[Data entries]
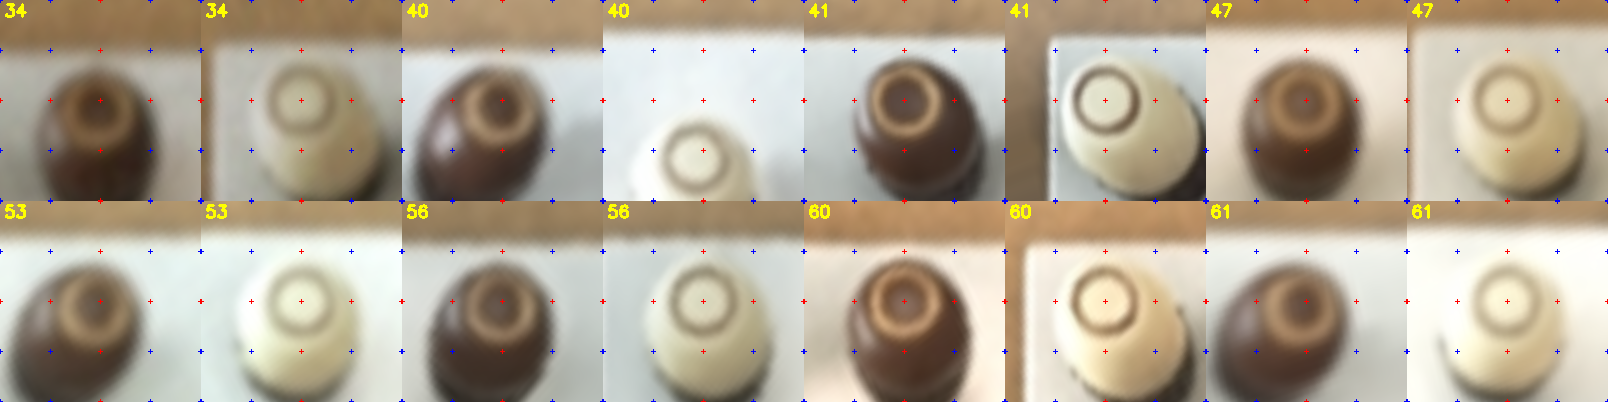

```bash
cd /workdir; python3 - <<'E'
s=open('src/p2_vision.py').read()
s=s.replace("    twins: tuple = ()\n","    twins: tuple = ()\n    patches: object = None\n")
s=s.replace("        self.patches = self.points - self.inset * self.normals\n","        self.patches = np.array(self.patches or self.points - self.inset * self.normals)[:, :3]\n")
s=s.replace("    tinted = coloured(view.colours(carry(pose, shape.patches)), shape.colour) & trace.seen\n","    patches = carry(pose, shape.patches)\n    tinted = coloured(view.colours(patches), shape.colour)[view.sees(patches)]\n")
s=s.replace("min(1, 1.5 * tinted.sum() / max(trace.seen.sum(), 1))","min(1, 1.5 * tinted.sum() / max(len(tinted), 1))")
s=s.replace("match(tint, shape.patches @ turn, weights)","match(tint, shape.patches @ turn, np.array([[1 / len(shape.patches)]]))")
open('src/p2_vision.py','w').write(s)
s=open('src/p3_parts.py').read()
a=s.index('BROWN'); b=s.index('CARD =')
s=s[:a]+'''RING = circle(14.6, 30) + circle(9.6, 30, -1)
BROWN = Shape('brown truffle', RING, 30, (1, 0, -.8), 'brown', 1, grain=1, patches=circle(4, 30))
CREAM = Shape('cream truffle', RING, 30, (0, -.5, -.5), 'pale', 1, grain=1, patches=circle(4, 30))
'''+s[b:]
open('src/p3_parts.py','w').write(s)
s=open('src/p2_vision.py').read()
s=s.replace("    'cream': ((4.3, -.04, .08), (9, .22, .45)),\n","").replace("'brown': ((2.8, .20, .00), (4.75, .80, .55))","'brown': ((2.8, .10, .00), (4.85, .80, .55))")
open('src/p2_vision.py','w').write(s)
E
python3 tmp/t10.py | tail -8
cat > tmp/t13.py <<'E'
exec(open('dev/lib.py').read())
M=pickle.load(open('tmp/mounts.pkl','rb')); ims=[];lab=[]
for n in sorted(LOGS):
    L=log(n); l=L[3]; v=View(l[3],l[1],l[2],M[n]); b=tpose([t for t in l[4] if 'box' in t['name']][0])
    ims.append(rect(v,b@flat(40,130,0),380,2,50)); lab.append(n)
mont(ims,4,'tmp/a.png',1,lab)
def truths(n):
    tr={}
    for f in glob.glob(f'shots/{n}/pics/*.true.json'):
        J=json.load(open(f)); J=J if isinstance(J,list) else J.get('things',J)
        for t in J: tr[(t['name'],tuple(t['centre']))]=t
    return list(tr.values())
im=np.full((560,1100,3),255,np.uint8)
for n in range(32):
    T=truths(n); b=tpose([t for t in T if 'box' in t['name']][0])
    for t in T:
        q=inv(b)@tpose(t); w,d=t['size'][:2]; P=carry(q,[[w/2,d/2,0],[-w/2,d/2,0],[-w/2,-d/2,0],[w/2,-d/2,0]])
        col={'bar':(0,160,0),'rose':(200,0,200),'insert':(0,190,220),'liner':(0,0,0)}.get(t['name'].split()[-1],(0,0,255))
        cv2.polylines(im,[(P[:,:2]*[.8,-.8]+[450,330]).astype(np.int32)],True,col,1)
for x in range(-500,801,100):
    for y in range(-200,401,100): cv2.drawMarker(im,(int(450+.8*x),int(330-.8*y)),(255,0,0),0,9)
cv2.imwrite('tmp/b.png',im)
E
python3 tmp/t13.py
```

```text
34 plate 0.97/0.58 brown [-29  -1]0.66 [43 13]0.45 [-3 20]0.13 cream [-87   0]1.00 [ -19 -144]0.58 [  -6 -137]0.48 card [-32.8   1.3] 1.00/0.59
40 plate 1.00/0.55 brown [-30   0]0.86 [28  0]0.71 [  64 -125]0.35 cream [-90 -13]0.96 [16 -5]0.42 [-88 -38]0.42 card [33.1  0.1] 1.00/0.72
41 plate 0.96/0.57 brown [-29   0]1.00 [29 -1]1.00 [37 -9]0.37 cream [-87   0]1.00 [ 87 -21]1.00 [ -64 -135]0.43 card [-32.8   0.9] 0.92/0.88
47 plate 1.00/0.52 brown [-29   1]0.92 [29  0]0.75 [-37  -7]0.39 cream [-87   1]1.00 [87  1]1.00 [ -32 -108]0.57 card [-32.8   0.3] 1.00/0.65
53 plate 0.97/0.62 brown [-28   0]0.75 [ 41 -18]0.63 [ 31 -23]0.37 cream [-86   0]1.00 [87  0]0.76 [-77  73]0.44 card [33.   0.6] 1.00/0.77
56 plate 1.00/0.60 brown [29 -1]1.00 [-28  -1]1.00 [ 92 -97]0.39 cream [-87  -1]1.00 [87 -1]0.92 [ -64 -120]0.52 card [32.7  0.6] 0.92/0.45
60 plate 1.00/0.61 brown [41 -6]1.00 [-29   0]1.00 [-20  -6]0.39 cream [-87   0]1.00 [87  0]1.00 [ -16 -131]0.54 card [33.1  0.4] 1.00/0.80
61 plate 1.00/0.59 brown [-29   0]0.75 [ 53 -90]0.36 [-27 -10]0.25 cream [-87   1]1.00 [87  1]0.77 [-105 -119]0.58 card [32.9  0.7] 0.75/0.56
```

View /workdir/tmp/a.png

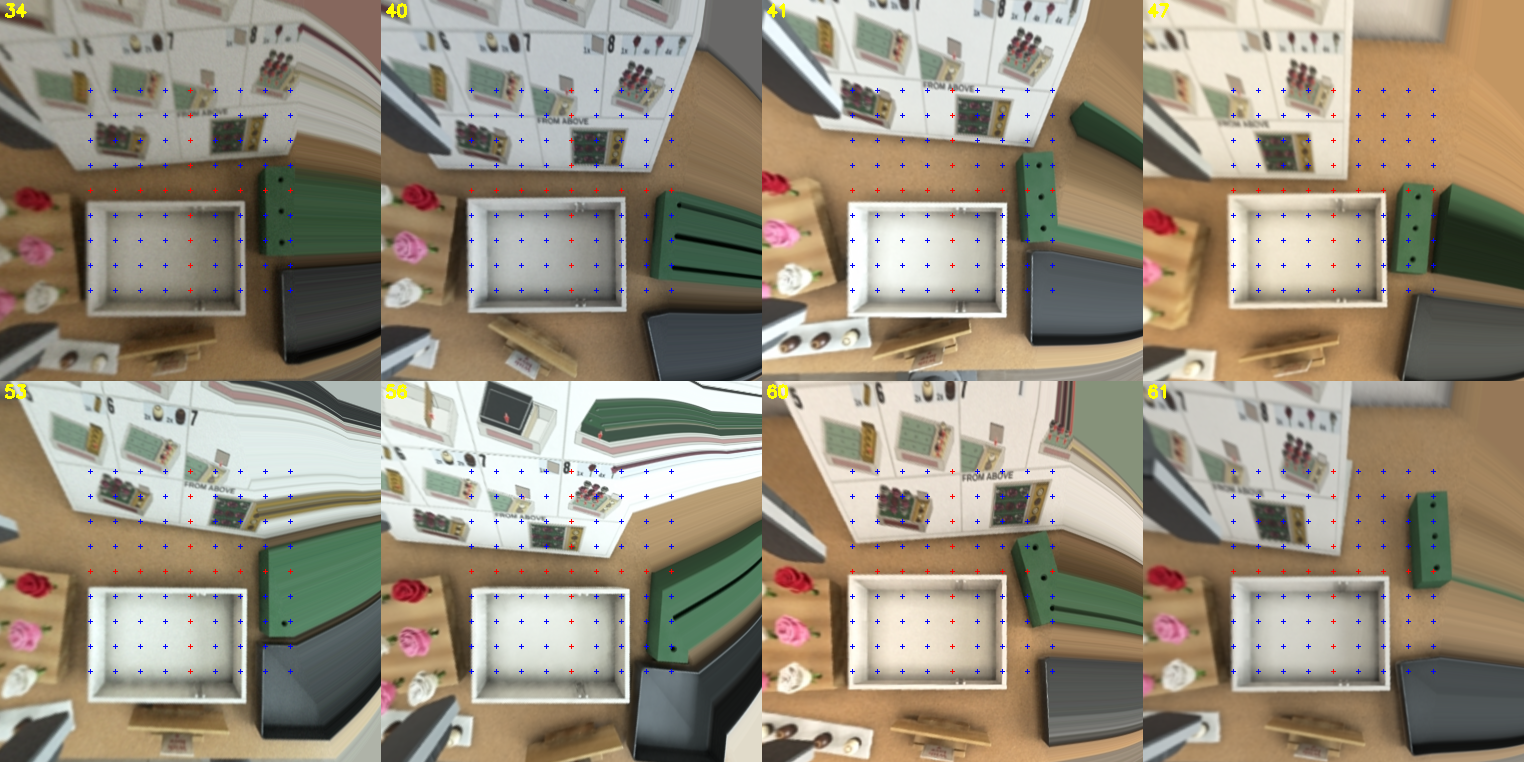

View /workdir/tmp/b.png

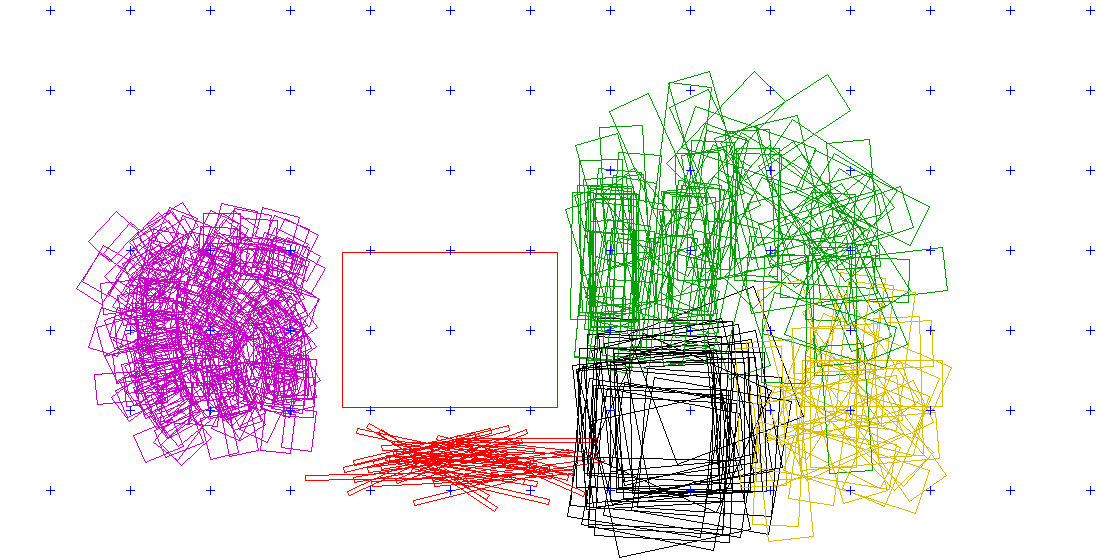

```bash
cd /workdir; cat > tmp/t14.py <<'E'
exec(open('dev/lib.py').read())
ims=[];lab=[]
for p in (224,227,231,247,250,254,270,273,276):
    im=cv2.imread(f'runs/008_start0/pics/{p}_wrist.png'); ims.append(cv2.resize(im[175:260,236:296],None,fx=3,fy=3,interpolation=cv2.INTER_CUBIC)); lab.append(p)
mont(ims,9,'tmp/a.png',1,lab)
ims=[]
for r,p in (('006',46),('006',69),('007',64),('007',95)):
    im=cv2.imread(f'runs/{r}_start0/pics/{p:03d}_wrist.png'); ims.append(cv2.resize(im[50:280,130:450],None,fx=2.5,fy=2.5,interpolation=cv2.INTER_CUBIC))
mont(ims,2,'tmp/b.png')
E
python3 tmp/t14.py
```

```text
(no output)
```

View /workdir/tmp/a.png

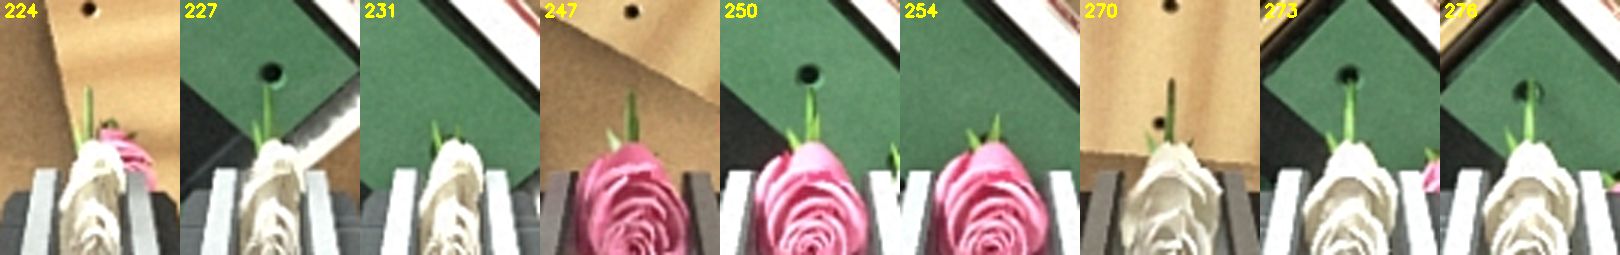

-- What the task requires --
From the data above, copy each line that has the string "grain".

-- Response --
BROWN = Shape('brown truffle', RING, 30, (1, 0, -.8), 'brown', 1, grain=1, patches=circle(4, 30))
CREAM = Shape('cream truffle', RING, 30, (0, -.5, -.5), 'pale', 1, grain=1, patches=circle(4, 30))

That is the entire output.